10.000 Fußabdrücke geben Anstoß für eine zukunftsfähige Agrarpolitik

Kanzleramt
10000 Fußabdrücke für die Agrarwende (Foto: Nick Jaussi/www.wir-haben-es-satt.de)

Rund 10.000 Menschen demonstrierten am Samstag für eine Agrarwende in Berlin: Mithilfe von auf Papier verewigten Fußabdrücken forderten sie eine Landwirtschaft, in der Tiere artgerecht gehalten, Umwelt und Klima geschützt werden und Bäuer*innen faire Preise für ihre Produkte erhalten. Seit 2011 rufen die aktuell 60 Organisationen im „Wir haben es satt!“-Bündnis zu einer Großdemonstration im Vorfeld der Agrarmesse „Grüne Woche“ auf. Im letzten Jahr gingen etwa 27.000 Menschen in Berlin für eine Agrar- und Ernährungswende auf die Straße, darunter viele konventionell und ökologisch wirtschaftende Bäuer*innen aus dem ganzen Land. Eisige Finger und kalte Zehen blieben den Demonstrant*innen 2021 erspart: Da eine Demo in diesem Jahr coronabedingt nicht möglich war, brachten die Menschen ihre Botschaften per Post von der Couch direkt vors Kanzleramt. Reihe um Reihe spannten sich die Leinen vor dem Amtssitz von Kanzlerin Merkel – bestückt mit mehr als zehntausend kreativen Fuß- und Stiefelabdrücken oder Treckerspuren, die im Wind flattern.

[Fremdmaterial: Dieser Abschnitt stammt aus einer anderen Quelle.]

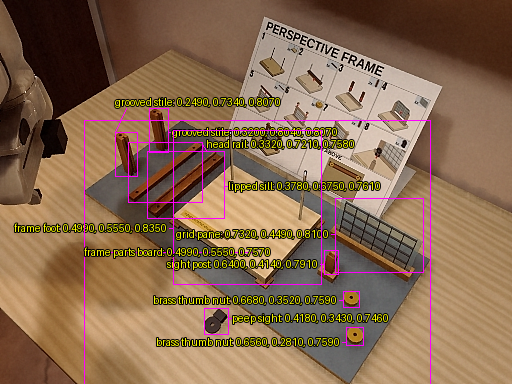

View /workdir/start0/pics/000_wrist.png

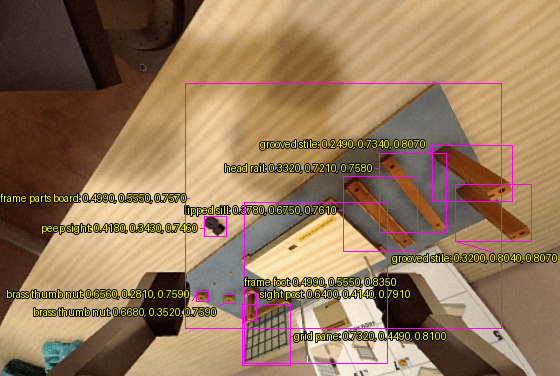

Darauf finden sich Botschaften wie „Bleibt uns mit Gift vom Acker“, „Mit großen Schritten in die ökologische Zukunft“, „Artenvielfalt statt Monokultur“, „Agrarwende: Verlust der Bodenfruchtbarkeit stoppen“ oder „Kein Werbung für Billigangebote in Supermärkten“.

„Agrarindustrie abwählen – Agrarwende lostreten!“ lautet die Botschaft des Protests zum Auftakt des Superwahljahres 2021. „Billiges Essen ist eine Sackgasse, die weder die Landwirtschaft noch die Verbraucher*innen weiterbringt“, kritisiert Saskia Richartz, Sprecherin von „Wir haben es satt“. Sie wirft Agrarministerin Julia Klöckner Versagen vor, da sie eine Politik auf Kosten von Höfen, Tieren und der Umwelt betreibe. Die CDU gehöre nach 15 Jahren miserabler Agrarpolitik abgewählt. „Wir fordern: Höfesterben stoppen, Umbau der Tierhaltung fördern, Pestizidausstieg vorantreiben und ein klares Nein zur Gentechnik und zum EU-Mercosur-Abkommen.“ Zentraler Knackpunkt ist die Verteilung der EU-Agrarsubventionen. Die Agrarpolitik müsse sicherstellen, dass artgerechte Tierhaltung und Klimaschutz deutlich gefördert werden und mithilfe der Gelder der Umbau der Landwirtschaft in Europa sozial und umweltgerecht gestaltet werde. „Im Moment wird Geld auf Fläche verteilt, also wer viel Land besitzt, bekommt viel Geld“, erklärt Richartz dem ZDF. „Wir fordern eine Umverteilung hin zu einer zielorientierten Förderung von Umweltschutzmaßnahmen, Klimaschutz und Tierwohl.“ Doch hier gibt es enormen Nachholbedarf: „Auch im vergangenen Jahr gab es keine Richtungsänderung in der Landwirtschaft, weil die GAP-Reform auf europäischer Ebene gescheitert ist“, kritisiert Jörg-Andreas Krüger, Präsident des Naturschutzbund Deutschland (NABU). „Deutschland muss nun bei der nationalen Ausgestaltung der EU-Agrarpolitik mehr Raum für Natur und Artenvielfalt schaffen und dafür sorgen, dass Landwirt*innen angemessen für ökologische Leistungen bezahlt werden.“

Am Samstagvormittag hatte eine Delegation von Bäuerinnen und Bauern aus Berlin und dem Umland vor der CDU-Zentrale ihrem Ärger über die Agrarpolitik der Union der vergangenen Jahre Luft gemacht - stellvertretend für die Treckerfahrer*innen, die sonst aus dem gesamten Bundesgebiet anrollen. „Dumpingpreise, Klimakrise und Artensterben zwingen uns alle zu Veränderungen. Wir Bäuerinnen und Bauern sind bereit, unseren Beitrag zu leisten“, sagte Sandra Finke-Neuendorf, Bäuerin aus Blankenfelde bei Berlin, die im Traktor-Konvoi mitfuhr. „Von Ministerin Klöckner erwarten wir endlich die notwendigen Rahmenbedingungen.“ Gerechte Erzeugerpreise und ein ernsthafter Systemwechsel in der Agrarpolitik seien unabdingbar. Auch Biobauer Jan Wittenberg aus Hildesheim fordert faire Preise ein, denn nur so könnten regionale Höfe fortbestehen und nicht nur Großbetriebe: „Und dazu müssen wir einfach eine bessere Preissituation kriegen und diesen ruinösen globalen Handel zumindest etwas bremsen“, sagte er dem ZDF.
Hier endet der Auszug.